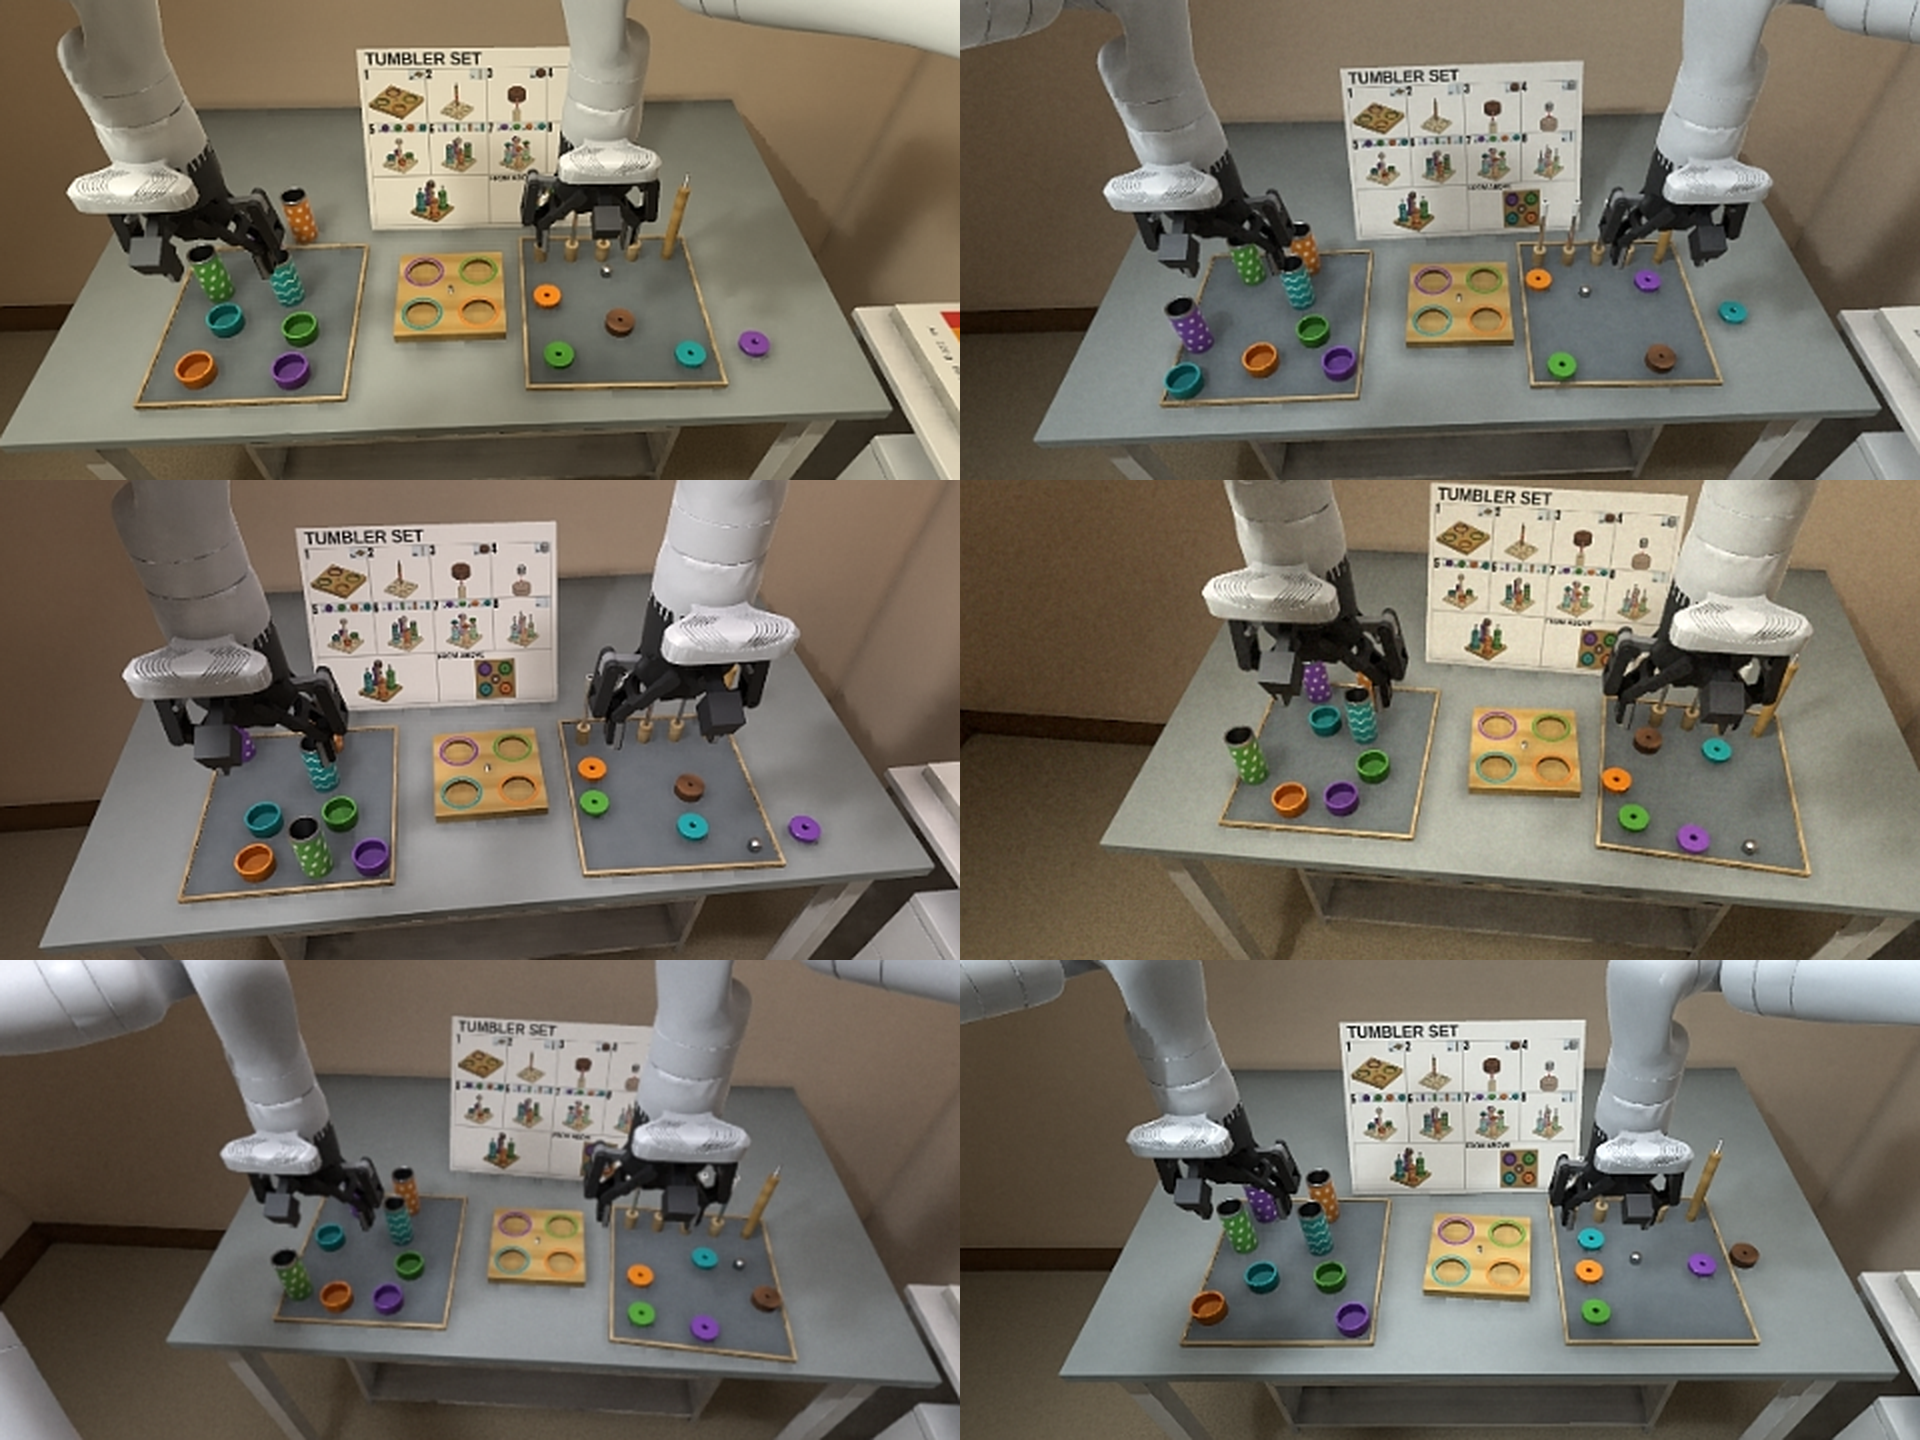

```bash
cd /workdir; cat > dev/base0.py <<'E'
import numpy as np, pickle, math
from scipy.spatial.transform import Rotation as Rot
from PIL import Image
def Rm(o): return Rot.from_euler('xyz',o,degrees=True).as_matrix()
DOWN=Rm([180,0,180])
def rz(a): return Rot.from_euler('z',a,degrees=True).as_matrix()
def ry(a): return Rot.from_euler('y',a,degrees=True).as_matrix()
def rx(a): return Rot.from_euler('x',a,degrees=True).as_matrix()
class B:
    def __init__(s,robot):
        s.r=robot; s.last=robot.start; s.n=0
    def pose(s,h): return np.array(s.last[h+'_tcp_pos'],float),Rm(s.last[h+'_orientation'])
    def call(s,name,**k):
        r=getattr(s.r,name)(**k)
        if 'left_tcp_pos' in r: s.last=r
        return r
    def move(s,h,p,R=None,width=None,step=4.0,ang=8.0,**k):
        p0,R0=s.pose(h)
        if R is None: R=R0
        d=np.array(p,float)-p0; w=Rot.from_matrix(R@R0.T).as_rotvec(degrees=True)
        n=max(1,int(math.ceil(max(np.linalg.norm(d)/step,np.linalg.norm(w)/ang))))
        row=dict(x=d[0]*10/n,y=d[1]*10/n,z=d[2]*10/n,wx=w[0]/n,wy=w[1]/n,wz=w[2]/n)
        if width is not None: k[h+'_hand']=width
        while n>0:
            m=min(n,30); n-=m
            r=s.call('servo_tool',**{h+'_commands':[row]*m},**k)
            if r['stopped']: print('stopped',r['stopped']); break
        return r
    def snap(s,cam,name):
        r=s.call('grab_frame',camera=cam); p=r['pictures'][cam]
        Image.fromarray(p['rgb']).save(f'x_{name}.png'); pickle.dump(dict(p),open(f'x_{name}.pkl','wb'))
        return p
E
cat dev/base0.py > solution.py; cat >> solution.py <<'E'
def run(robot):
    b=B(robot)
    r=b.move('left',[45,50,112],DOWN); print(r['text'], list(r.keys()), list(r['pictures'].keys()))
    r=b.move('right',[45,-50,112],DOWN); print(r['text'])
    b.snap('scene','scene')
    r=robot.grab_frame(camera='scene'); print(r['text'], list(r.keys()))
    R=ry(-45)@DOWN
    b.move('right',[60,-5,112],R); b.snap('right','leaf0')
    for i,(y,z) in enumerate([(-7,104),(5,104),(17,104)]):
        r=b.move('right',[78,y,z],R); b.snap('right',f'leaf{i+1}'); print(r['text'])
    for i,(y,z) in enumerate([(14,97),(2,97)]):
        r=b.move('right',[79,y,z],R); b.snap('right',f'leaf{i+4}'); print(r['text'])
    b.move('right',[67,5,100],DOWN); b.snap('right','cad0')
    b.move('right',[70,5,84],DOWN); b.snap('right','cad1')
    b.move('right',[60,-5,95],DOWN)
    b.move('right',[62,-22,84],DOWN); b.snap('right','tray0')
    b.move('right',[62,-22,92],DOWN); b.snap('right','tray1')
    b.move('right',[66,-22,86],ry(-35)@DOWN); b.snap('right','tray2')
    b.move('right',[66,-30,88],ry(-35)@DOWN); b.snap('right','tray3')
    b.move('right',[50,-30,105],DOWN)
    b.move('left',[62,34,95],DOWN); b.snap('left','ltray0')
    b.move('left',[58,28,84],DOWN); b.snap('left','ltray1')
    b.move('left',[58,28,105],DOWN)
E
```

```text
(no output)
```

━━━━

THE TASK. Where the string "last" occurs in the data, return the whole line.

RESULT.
        s.r=robot; s.last=robot.start; s.n=0
    def pose(s,h): return np.array(s.last[h+'_tcp_pos'],float),Rm(s.last[h+'_orientation'])
        if 'left_tcp_pos' in r: s.last=r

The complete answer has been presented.